Peter Thiel explains why monopolies are not always bad

Peter Thiel is famous for telling founders to aim for monopoly if they want to build a world-changing company.

In the clip below, he makes his argument for why monopolies aren’t always bad:

“I think they become bad in a static world, where a monopoly is just a tax or toll collector… I think in a dynamic world, you’re not creating artificial scarcity. So when Apple invents a smartphone that works, that’s not restricting supply—it’s creating new supply where none existed.”

Current laws seem to reflect this: there are anti-trust laws to stop bad monopolies and copyright/intellectual property laws to encourage good monopolies.

He continues:

“If you told me there was a monopoly that was going to stop all innovation and squash everybody for the next 100 years, that’s probably a pretty unhealthy dynamic. But I think in practice, that has not been the case. People were worried about that with IBM in the 70s. Microsoft in the 90s. With the benefit of hindsight, these were probably the points at which the monopolies were eroding as a result of changing markets. For IBM it was the shift from hardware to software. For Microsoft it was desktop to internet.”

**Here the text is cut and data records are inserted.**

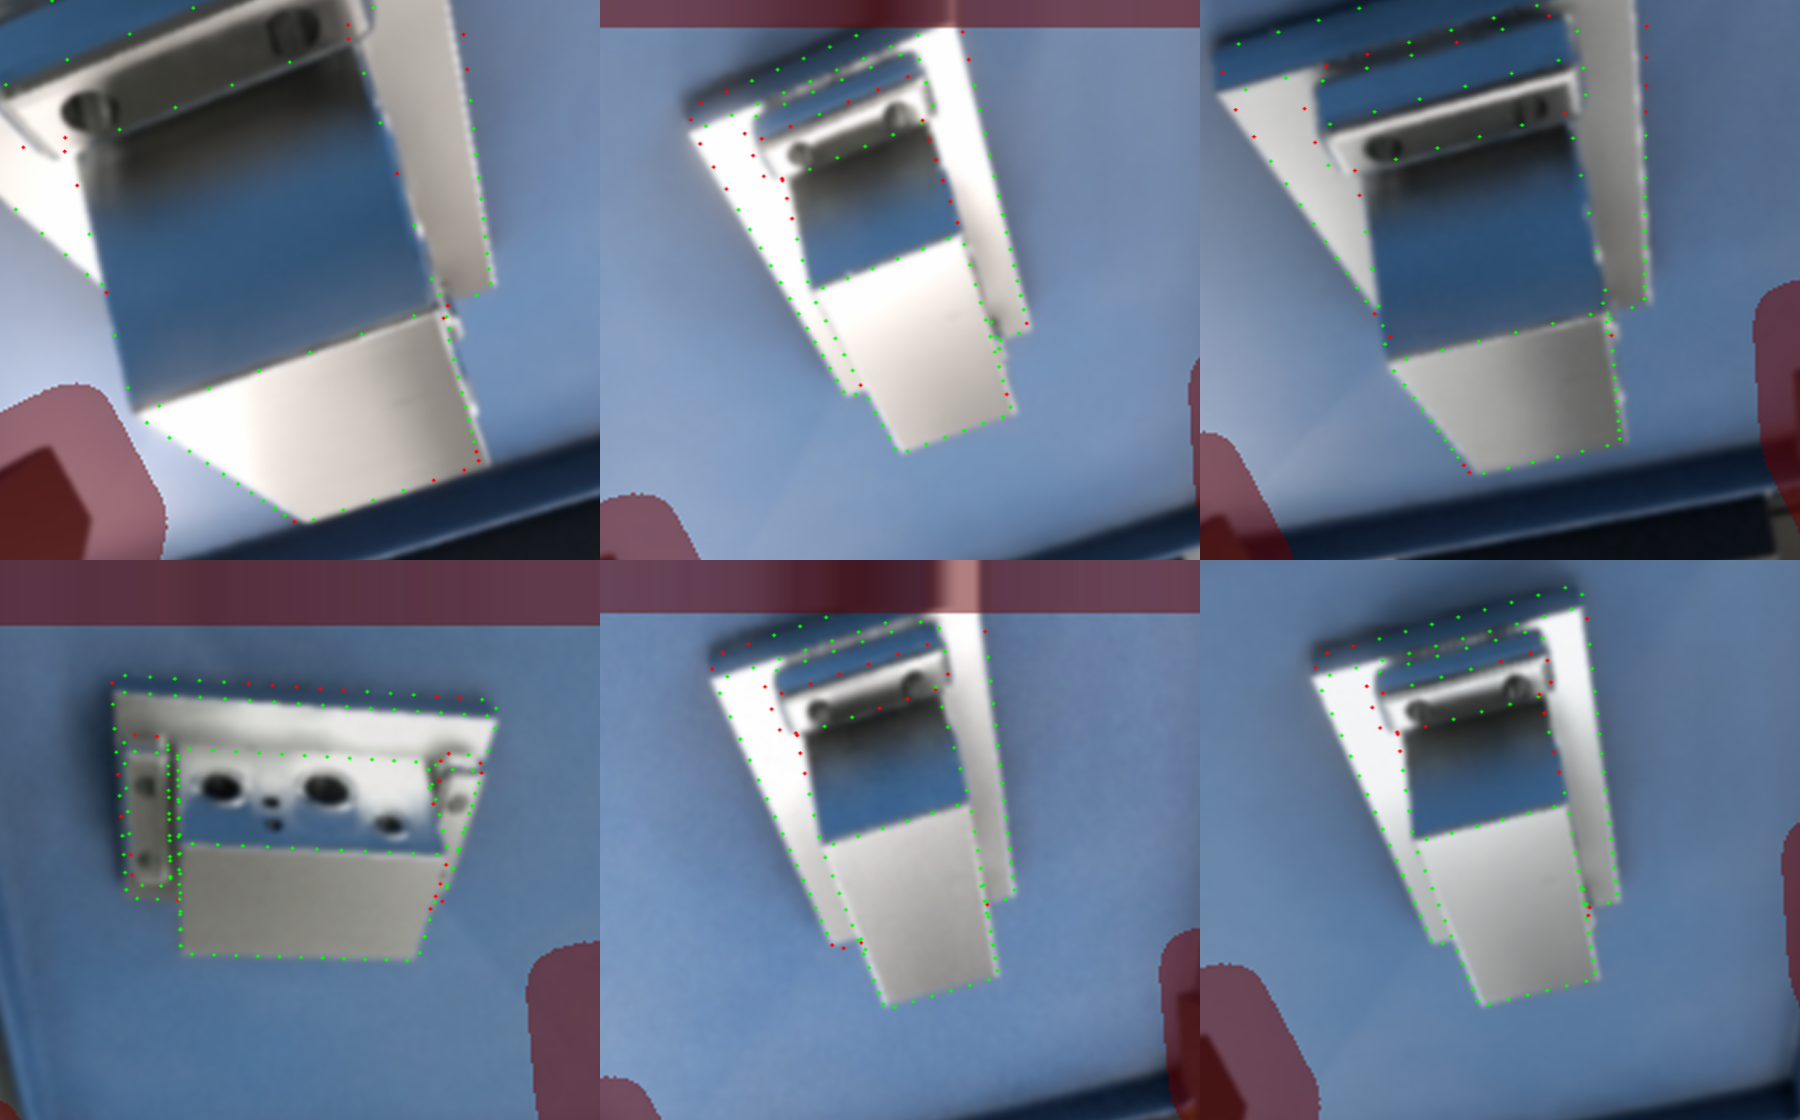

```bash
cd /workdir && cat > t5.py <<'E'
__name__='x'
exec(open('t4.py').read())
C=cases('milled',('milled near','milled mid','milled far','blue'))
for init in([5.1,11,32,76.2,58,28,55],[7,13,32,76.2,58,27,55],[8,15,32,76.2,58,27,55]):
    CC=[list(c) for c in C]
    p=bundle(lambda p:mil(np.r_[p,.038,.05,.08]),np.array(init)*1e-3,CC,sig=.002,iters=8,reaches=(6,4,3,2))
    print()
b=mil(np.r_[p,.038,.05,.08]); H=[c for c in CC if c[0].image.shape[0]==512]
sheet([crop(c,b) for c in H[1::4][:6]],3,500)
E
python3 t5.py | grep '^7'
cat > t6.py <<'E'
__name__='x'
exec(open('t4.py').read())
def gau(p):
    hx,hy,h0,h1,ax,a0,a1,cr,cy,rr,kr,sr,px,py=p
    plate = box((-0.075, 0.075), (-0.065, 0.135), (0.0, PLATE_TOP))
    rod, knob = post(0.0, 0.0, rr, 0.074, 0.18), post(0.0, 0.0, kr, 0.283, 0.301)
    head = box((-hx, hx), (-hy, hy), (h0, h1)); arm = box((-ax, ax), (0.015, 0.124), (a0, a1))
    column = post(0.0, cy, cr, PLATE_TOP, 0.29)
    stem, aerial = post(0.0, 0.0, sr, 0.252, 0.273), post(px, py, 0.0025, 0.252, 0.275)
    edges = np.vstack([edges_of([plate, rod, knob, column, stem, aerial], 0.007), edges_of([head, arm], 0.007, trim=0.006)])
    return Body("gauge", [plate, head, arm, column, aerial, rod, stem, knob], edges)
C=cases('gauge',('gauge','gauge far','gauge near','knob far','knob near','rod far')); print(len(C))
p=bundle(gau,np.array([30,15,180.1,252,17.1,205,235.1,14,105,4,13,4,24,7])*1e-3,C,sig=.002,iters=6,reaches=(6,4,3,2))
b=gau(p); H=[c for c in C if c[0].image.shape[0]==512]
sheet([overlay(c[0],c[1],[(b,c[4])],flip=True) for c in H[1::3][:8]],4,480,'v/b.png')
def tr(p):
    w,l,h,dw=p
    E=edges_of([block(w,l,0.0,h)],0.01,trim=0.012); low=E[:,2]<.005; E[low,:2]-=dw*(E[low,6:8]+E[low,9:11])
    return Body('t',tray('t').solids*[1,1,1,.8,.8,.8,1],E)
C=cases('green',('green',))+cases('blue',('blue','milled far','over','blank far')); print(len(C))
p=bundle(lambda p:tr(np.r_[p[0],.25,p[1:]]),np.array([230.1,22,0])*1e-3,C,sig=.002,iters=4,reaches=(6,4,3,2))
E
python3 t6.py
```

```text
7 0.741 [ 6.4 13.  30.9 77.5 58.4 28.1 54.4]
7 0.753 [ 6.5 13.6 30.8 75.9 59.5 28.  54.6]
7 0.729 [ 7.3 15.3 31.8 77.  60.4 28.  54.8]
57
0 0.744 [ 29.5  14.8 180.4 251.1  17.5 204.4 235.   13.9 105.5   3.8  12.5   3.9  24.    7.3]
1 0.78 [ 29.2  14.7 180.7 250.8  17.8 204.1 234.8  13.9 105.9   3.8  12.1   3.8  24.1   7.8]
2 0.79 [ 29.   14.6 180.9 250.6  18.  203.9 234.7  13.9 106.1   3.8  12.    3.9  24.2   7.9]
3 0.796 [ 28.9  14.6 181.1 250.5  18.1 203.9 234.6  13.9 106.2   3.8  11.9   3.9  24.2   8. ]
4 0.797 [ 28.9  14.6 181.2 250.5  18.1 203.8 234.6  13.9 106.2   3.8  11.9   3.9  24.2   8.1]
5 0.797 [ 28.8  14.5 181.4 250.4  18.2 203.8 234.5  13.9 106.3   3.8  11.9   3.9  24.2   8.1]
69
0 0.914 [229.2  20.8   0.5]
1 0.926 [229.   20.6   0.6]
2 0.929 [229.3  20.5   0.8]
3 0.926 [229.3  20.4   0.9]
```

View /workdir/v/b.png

He goes on to argue that monopolies actually encourage innovation:

“I would be disturbed if you had a permanent monopoly, but most of the time they last for one or two decades. And I do think the existence of these monopolies encourages innovation. Why is so much capital being put into the software industry? And I think it is a policy problem that we don’t have enough capital flowing into other industries. It would be good if we had more innovation in clean tech, it’s just that the business models don’t work, and as a result, we’re going to have very slow innovation in that area.”